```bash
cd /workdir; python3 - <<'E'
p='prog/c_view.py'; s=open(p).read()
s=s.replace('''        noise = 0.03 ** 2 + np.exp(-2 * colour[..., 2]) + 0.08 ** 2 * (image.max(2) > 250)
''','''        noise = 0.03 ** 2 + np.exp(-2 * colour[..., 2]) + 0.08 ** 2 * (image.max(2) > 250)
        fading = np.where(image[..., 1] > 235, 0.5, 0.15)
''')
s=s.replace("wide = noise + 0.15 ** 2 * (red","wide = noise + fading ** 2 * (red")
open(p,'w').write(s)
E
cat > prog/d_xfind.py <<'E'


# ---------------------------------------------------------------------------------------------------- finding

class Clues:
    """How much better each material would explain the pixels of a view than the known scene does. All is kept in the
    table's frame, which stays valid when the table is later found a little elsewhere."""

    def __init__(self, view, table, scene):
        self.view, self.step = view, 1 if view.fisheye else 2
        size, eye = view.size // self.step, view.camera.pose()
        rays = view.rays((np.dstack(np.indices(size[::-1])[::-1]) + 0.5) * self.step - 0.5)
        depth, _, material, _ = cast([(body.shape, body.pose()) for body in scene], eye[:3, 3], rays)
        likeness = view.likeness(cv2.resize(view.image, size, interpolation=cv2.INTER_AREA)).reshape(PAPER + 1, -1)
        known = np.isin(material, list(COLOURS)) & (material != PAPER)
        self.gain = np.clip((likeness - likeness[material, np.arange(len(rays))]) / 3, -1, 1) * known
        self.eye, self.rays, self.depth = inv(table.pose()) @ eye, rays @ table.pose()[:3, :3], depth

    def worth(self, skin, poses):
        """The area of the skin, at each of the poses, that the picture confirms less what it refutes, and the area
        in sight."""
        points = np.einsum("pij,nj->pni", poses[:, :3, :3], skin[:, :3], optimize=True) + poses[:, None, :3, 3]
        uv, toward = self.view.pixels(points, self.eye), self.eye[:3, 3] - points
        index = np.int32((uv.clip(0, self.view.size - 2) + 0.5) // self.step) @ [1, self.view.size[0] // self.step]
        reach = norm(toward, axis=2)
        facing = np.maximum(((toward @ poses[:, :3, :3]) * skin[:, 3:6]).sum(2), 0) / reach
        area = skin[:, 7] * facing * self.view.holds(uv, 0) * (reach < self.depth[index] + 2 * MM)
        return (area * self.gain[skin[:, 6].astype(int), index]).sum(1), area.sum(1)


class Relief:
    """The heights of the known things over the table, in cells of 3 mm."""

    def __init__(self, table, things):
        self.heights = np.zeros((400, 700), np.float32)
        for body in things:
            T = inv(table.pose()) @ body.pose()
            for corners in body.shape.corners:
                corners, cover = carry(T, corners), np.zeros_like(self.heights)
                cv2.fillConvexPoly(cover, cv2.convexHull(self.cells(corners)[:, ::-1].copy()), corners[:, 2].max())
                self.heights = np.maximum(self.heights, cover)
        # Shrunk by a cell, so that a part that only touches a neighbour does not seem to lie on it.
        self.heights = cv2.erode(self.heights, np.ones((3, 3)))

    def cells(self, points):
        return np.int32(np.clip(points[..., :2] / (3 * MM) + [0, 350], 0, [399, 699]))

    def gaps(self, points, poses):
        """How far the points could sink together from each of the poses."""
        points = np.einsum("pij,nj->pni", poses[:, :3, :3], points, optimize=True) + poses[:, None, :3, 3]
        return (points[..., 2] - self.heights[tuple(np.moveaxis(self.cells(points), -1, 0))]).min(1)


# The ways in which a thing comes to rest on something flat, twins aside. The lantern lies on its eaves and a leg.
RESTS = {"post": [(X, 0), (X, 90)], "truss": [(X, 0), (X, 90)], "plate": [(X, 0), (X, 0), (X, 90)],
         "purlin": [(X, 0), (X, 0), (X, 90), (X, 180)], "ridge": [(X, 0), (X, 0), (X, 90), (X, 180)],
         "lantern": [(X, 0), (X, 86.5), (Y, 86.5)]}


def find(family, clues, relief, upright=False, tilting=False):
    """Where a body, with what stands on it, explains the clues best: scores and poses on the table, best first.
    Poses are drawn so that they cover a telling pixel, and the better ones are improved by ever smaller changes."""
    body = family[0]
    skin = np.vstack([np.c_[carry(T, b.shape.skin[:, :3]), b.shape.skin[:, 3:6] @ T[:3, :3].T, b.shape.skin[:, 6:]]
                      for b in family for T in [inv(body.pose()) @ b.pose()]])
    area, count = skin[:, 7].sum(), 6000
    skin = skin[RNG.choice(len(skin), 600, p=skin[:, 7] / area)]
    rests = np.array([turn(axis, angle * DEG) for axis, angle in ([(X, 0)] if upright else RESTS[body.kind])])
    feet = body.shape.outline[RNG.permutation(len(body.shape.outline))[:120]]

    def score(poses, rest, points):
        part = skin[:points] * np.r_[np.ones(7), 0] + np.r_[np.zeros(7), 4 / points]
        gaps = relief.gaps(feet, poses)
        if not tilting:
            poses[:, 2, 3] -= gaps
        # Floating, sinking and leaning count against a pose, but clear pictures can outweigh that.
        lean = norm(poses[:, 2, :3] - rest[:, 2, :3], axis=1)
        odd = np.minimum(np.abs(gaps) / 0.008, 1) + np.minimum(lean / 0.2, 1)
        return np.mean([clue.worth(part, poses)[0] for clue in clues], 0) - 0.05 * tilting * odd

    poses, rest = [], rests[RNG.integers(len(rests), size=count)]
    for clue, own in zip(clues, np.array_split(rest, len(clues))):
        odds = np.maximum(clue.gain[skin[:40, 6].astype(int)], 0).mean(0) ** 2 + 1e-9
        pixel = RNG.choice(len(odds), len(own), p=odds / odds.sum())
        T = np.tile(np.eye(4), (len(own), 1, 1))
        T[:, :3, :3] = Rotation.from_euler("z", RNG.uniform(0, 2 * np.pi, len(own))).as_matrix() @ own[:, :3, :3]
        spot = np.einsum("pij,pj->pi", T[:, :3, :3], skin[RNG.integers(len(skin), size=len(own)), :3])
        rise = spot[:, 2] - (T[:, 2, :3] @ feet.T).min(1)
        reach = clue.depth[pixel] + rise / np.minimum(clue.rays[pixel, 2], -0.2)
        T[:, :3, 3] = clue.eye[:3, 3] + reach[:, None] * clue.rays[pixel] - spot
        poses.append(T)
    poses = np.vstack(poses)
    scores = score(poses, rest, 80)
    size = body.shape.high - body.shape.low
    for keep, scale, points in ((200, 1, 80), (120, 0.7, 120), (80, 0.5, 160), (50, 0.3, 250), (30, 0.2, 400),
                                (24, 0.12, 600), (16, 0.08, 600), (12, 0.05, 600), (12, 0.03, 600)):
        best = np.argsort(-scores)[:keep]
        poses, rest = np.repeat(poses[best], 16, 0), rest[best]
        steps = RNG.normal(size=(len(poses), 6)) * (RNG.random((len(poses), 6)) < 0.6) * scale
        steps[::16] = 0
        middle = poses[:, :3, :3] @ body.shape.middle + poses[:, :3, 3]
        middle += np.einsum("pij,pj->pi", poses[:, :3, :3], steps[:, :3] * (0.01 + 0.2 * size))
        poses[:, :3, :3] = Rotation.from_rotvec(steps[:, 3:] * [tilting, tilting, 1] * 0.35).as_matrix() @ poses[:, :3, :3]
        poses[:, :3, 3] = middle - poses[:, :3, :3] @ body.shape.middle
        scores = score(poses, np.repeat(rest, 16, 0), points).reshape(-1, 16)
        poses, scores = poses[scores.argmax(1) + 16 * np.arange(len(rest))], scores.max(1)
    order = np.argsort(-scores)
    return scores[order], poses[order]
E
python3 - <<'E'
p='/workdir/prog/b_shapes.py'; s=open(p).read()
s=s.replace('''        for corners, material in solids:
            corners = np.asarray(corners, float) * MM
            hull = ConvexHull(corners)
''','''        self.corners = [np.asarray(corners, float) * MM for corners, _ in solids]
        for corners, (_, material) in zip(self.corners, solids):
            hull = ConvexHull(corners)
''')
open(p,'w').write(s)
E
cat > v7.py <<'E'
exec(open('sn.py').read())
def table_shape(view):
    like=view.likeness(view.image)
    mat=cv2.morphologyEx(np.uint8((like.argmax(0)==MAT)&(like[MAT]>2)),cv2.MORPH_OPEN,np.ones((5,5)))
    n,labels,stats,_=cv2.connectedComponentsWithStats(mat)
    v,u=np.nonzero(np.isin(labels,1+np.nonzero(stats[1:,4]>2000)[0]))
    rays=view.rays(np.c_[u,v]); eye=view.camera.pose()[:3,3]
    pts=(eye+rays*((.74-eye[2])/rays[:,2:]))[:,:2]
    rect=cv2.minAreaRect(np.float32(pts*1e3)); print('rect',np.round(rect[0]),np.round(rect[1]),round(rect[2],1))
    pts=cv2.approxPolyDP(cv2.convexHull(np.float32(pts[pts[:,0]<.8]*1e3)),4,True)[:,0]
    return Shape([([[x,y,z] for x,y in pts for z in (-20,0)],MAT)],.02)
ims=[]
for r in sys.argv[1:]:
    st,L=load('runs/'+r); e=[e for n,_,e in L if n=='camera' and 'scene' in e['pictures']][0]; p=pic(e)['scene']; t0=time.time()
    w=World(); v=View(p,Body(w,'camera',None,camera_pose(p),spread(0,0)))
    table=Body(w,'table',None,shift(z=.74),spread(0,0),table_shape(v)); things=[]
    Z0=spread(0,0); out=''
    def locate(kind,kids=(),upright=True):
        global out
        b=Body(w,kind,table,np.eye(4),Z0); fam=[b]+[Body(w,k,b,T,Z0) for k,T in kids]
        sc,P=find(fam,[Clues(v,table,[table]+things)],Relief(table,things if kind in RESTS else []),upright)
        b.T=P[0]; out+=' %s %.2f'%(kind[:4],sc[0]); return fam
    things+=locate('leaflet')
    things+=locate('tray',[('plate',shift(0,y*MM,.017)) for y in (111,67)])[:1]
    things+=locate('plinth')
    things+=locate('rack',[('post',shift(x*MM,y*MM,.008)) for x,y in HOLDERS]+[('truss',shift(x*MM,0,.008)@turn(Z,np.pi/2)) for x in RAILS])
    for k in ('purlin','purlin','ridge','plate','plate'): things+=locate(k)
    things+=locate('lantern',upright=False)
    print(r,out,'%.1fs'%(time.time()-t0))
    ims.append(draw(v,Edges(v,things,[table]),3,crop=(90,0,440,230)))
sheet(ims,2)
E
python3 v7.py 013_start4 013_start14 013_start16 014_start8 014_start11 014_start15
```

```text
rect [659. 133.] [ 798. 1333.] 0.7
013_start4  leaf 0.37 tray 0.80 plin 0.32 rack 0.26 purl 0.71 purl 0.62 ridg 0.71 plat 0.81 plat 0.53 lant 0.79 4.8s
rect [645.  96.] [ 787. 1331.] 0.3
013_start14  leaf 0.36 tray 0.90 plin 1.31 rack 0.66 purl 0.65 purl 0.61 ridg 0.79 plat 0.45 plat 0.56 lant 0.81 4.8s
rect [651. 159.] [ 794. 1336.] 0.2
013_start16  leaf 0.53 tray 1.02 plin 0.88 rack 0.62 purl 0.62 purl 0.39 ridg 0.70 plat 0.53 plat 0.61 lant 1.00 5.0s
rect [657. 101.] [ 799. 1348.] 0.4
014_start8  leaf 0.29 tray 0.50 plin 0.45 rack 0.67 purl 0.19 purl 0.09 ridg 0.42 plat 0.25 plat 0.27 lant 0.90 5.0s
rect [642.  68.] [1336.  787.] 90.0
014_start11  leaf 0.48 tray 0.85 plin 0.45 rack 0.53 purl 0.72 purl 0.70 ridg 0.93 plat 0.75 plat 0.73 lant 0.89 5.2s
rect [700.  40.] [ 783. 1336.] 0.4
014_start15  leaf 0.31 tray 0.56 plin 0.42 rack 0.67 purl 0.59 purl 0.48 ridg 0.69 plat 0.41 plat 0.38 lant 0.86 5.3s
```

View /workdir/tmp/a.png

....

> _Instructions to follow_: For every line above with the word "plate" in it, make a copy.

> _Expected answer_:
RESTS = {"post": [(X, 0), (X, 90)], "truss": [(X, 0), (X, 90)], "plate": [(X, 0), (X, 0), (X, 90)],
    things+=locate('tray',[('plate',shift(0,y*MM,.017)) for y in (111,67)])[:1]
    for k in ('purlin','purlin','ridge','plate','plate'): things+=locate(k)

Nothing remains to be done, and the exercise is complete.